He takes my hand and presses a kiss inside my wrist. I have no idea why, but every time he does that my heartbeat spikes. He’s dressed casually today. Even though he isn’t scheduled to work because of classes, he still came to the store for our lunch date. I know he could save time and energy eating on campus, but it’s nice that he still wants to share his meal with me. I don’t understand why, but the man wants to be with me whenever he can. It makes resisting him harder. He never demands, always requests, never pushes me much farther than I’m comfortable with, just enough to leave me with my head spinning in a most pleasant way.

From his pocket, he retrieves a shiny silver key and deftly fastens it to the ring. “This,” he says as he holds it up proudly, “is a key to my apartment.”

My eyes widen and I jerk my hand back. “No, Noah.” I shake my head. “I can’t take that.”

He smiles patiently. “You’re gonna need it, Aves. I’m taking the rest of April and the first half of May off from the store. It’s the last push before finals and graduation. I’m going to be super crazy busy getting everything done on time. I have my final papers to write and then exams to study for on top of classes.” He grins. “I’m counting on you to keep me fueled up so I can give it all my best. That means I won’t be able to be here for lunch all the time, so I’ll need you to deliver to my place. Can you do that for me?”

I don’t know what to say. The idea of being responsible for a key to his place scares the heck out of me. If this were anyone but Noah, I would refuse flat out. Some people still look at me as some trouble-making foster kid. They assume because I wasn't raised by my “real” mom and dad that I’m some sort of delinquent—a liar or a thief or worse. Accepting this key from anyone but Noah would be the first step in being accused of doing something illegal. What if Noah's place is broken into and robbed after he gives me a key? I’ll be a prime suspect. It makes me feel paranoid, but I’ve seen it happen before.

“Noah, I—I can’t.”

He sighs and puts the key on the table. “Sam said you wouldn’t take it. I had hoped he was wrong.” He turns pleading eyes to mine and I almost immediately drop my gaze. “I guess that means we won’t be seeing each other very much.”

“I-I can bring stuff when you’re going to be there. That way I won’t need a key.”

“But I want you to have it, little one. I want to know you can get in whenever you need. Heck, I want you to be there whenever you want to be.” He sighs. “I don’t want to have to miss you, Aves.”

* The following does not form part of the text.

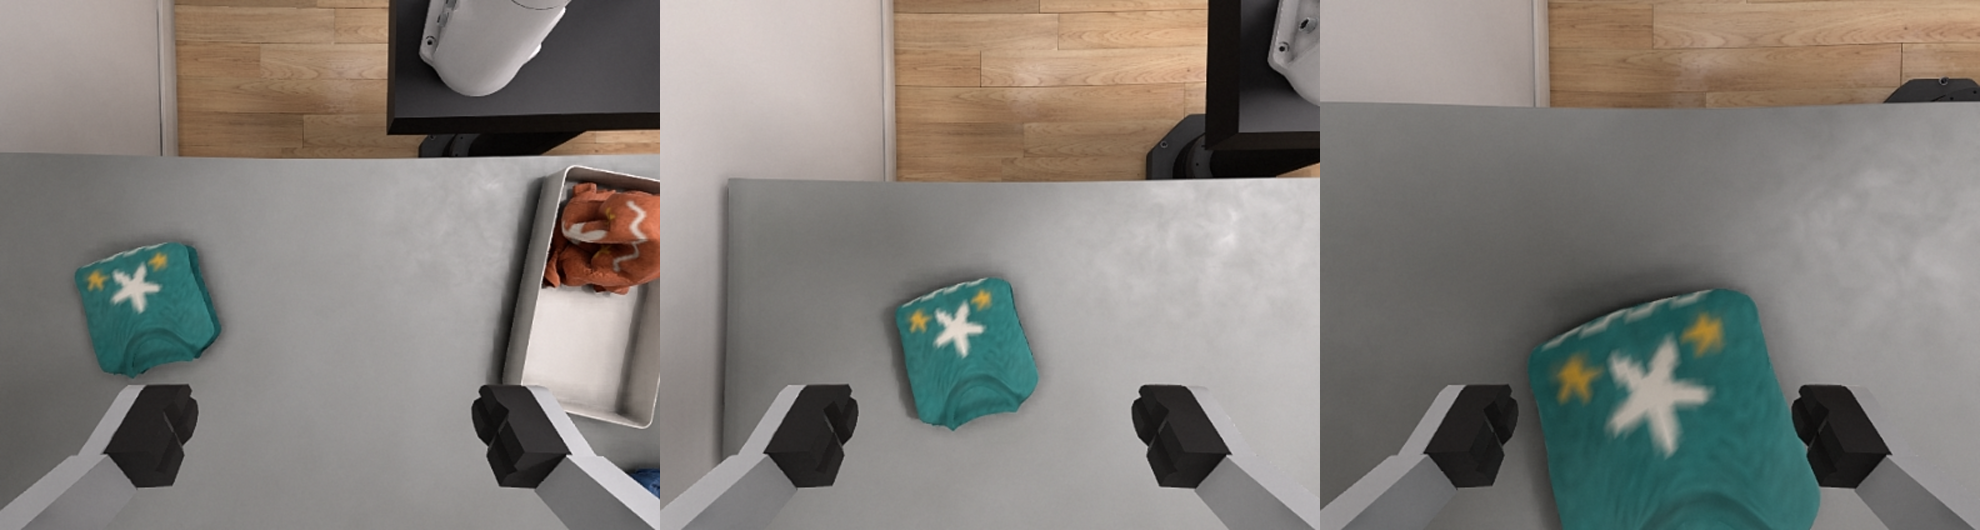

Tears of awe and sadness and regret fill my eyes. Awe that he would trust me so much, sadness that I won’t be seeing him every day, and regret that I looked at his gift as a trap and had hurt his feelings. I close my fingers over the key. “I’m sorry I hurt your feelings, Noah. I don’t want to miss you either. I’ll try to time your food deliveries for when you’ll be there, but I’ll take the key just in case.” I glance up and am gifted with a wide, dimpled smile of happiness.

“Ah, the fine art of compromise. It’s a deal.” He leans forward and presses a quick kiss to my lips. “Okay, I gotta run if I’m going to make it back to class on time.” He smiles, and then snaps his fingers as if a thought just occurred to him. “You’re off tomorrow, right?”

“Yes.”

He stands up but I keep sitting, something I wouldn’t have dared to do months ago. Sometimes it surprises me how comfortable I’ve gotten with Noah in these few months, although I suppose with him kissing me all the time, it was bound to happen.

“Earth to Avery.”

My gaze snaps up to his and I flush. “Sorry. What?”

He grins at me in that way he has, like he enjoys indulging me. “I said I have a full day on campus tomorrow, so why don’t you grab Sam or Kaleb and give that key a dry run. I know you’ll be freaked out about being there alone the first time, so bring some company. They’ve both been there before, so it should be fine.”

I swallow and shift my eyes away, still not on board with the idea of being in Noah's house without him. His enormous hand on my cheek, his thumb at my lips brings my attention back to him in a hurry. I look into his hazel eyes and gently nip his thumb. His eyes darken and the breath catches in his throat. Where I’d only meant to tease him, apparently I’d hit some sort of secret sexual hot button. Note to self: no more nips. Oh and doesn’t that just bring up a pretty picture of what I can only imagine his bare chest looks like. Dang it.

Noah leans down until his lips are only a fraction of an inch from mine. “If you do that for me, I’ll leave you a very special gift.” My eyes close as a wave of heat suffuses my body and it takes a long moment to realize he’s talking about going to his apartment tomorrow. Silently I nod and am rewarded with the tenderest of long kisses.

He draws back, winks and moves to leave. I let him take a few steps before I find my voice. “Noah?”

He stops and turns, giving me his full attention, as always.

“Why do you keep kissing me?”

He smiles and comes back around the table, urging me to stand with a gentle tug on my hand. His arms go around me and his mouth is on mine again, checking to be sure my tonsils are still in place. When he draws back, he smiles down at me. “I kiss you because you are the most adorable man under the sun. And because you taste delicious. And because I like it. Do you want me to stop?”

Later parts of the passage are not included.